Cancun's 'odd man in'
President Reagan was bound to be controversial when he met with leaders of rich and poor countries in Cancun, Mexico. Most participants urged a radical new assault on world hunger and poverty through ''global negotiations'' and the transfer of vast new economic resources to needy countries. Mr. Reagan, on the other hand, wants resources to be generated through private business initiatives , a freer world trading climate, and greater self-help in the poor countries themselves.
Mr. Reagan thus appeared to be the odd man out. In the long run, however, he could prove to be the ''odd man in.'' His approach has obvious shortcomings. But it also highlights some critical needs.
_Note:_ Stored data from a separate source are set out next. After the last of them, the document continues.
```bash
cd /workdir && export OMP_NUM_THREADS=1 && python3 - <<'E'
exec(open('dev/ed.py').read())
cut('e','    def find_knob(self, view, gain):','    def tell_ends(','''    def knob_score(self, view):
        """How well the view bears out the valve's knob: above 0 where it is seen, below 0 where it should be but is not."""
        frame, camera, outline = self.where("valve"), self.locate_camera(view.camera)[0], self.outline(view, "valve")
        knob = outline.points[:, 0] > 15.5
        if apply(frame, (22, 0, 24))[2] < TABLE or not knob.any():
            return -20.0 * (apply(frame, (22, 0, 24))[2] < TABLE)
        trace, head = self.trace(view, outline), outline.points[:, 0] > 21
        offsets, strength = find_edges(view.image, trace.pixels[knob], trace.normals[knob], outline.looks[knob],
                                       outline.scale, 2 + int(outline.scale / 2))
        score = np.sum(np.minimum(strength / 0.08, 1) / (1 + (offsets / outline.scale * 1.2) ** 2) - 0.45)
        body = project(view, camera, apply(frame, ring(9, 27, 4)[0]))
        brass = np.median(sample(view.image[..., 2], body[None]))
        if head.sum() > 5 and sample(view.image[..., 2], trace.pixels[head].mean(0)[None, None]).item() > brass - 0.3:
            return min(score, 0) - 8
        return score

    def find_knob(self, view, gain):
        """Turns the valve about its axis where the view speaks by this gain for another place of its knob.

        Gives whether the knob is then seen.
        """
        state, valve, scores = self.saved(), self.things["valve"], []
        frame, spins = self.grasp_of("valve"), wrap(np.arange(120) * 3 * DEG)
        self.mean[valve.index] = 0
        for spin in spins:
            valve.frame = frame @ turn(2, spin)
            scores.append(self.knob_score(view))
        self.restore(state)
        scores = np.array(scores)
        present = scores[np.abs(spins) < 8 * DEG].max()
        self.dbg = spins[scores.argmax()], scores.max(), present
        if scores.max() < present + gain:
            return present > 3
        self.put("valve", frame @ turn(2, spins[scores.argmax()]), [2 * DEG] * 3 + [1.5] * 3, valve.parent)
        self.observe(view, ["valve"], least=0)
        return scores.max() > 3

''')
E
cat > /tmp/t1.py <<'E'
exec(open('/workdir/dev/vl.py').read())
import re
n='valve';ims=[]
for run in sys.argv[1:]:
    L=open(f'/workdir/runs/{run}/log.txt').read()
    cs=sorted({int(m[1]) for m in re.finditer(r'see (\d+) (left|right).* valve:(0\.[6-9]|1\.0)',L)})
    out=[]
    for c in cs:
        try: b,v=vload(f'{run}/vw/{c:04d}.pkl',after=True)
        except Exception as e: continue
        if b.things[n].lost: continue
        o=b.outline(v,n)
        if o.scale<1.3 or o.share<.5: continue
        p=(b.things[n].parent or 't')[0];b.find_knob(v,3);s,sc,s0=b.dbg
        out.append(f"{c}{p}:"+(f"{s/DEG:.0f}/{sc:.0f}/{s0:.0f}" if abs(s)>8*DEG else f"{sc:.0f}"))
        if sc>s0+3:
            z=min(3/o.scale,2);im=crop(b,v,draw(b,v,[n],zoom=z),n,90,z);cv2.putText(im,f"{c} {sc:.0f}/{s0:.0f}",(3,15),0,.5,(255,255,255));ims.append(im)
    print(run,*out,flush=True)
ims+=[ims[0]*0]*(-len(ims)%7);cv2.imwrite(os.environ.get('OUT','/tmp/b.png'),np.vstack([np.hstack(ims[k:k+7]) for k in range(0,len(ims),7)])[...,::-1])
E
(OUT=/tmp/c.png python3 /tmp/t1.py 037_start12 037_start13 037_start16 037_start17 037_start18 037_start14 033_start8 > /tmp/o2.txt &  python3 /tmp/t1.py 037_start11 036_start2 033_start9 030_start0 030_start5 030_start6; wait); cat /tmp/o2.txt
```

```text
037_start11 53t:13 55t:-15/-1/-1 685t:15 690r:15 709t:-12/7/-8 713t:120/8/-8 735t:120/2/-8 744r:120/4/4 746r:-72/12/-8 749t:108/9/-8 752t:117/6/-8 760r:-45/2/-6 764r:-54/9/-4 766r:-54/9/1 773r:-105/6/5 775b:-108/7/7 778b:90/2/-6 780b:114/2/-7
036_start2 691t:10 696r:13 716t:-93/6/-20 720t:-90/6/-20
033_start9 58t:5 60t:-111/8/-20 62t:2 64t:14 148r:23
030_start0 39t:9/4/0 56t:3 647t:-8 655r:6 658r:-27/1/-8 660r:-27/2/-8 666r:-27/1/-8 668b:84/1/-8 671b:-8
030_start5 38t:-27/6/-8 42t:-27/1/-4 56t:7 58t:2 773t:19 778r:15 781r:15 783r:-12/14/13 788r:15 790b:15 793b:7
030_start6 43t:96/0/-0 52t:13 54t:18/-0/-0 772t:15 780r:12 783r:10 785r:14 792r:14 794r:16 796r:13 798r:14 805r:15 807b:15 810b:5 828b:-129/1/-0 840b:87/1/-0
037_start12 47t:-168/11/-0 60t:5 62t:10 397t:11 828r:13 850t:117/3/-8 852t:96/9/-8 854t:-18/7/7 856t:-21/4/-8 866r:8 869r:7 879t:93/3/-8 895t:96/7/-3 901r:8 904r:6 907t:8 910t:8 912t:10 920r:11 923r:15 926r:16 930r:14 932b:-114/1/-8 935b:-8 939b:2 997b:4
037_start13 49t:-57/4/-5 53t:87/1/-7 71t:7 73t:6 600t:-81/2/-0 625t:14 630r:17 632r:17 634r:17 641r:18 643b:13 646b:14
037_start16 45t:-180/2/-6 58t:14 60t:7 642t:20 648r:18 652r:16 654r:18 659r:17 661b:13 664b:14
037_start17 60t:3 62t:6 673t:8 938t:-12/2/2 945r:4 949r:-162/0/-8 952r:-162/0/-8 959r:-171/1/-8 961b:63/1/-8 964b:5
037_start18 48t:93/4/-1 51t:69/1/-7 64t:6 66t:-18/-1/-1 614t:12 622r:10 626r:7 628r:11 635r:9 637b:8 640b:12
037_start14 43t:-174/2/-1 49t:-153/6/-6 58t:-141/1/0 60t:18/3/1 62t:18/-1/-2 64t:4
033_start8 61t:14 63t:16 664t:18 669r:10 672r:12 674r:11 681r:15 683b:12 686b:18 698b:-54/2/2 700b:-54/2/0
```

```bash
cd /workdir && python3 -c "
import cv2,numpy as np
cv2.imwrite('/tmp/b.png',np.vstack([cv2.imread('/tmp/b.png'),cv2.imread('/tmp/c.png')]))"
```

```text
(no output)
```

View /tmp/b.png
Private enterprise, for one thing, indeed play a greater role. The possibilities are largely unexplored. And greater private involvement could lead to a balance of private and public efforts in some developing countries - especially those where efforts to deal with hunger and poverty have been bogged down by bloated government bureaucracies that are inefficient and corrupt. In many African nations, for instance, the growth of governmemt employees in agriculture has risen 10 to 15 percent per year. In Tanzania, experts believe, this has sapped the strength of otherwise ambitious development plans.
The US President's stress on the need for greater self-reliance in the poor countries could also reinforce initiatives already underway in the United Nations and the World Food Council. These organizations have been working with developing countries on national strategies to become more food self-sufficient, less dependent on aid. Also, Mr. Reagan's promotion of a freer world trading climate - if he is serious about it - could be a boon. Last year the developing nations took $600 billion from their exports - 20 times the amount they received from aid.
Developing countries are understandably disgruntled by the President's opposition to global negotiations that would restructure the world economy and boost aid flows from rich to poor. They are convinced that the international financial system works unfairly against them, and that the interrelated problems of hunger, poverty, debt, and energy must be considered as a whole.
But increased spending and comprehensive discussions may be an unrealistic hope as the industrialized countries come under increasing pressure to tighten their own belts. Mr. Reagan has built his whole political base on the promise of cutting government spending and easing inflation. Given these political realities, the developing countries may have come away from Cancun with more cooper-ation from the US than was earlier thought possible. The President even committed the US to participate in future global negotiations, albeit with some stringent conditions.
This is not to say that Mr. Reagan's approach is without serious flaws and hazards. It is unrealistic, for instance, to expect that the benefits of expanded business investment in the third world would automatically ''trickle down'' to the poor and hungry.
Take India. There, increased initiatives by private enterprise in the food sector have led to remarkable increases in food production - even the storage of huge reserve stocks. Nevertheless, the number of people suffering malnutrition has actually increased.
It is also unrealistic to expect that the bulk of capital needed for development in the impoverished countries would actually be volunteered by private investors. The risks of investing in poor countries are often extremely high. Corporations typically invest in projects to extract raw materials and minerals for profit, not in projects that will develop desperately needed food production.
If private initiative is to prove meaningful for the 500 million people estimated to suffer severe malnutrition, Mr. Reagan will have to come up with practical ways to link such initiative with the needs of the developing world. This might take form in new plans to reduce the risks of private investment in the third world - perhaps through well-monitored loan insurance schemes administered by the World Bank. Also, nonprofit institutes could be launched to help direct private investment from the industrialized countries in ways sensitized to the needs of developing countries.
Nevertheless, increased private investment, however helpful, will be no substitute for the continued development initiatives of the international banks - and strong US support for these institutions. Although Mr. Rea-gan claims to recognize this, his resolve seems less than certain. The US has so far opposed formation of a new energy affiliate at the World Bank which could help poor countries cope with the rising costs of meeting energy needs (a concept that has support from the OPEC and European leaders at Cancun). And US funding for the international banks, which Mr. Reagan says he still favors, currently hangs in the balance in Congress. Without strong administration support, funding could fall back to last year's level and leave the banks with only half the money proposed by the administration.
It is decisions in these areas which will ultimately say most about the President's resolve to help the world's destitute and hungry. On an issue where easy rhetoric has all too often been substituted for concrete deeds, Mr. Reagan could surprise the skeptics and disarm his critics by coming through with action to back his words.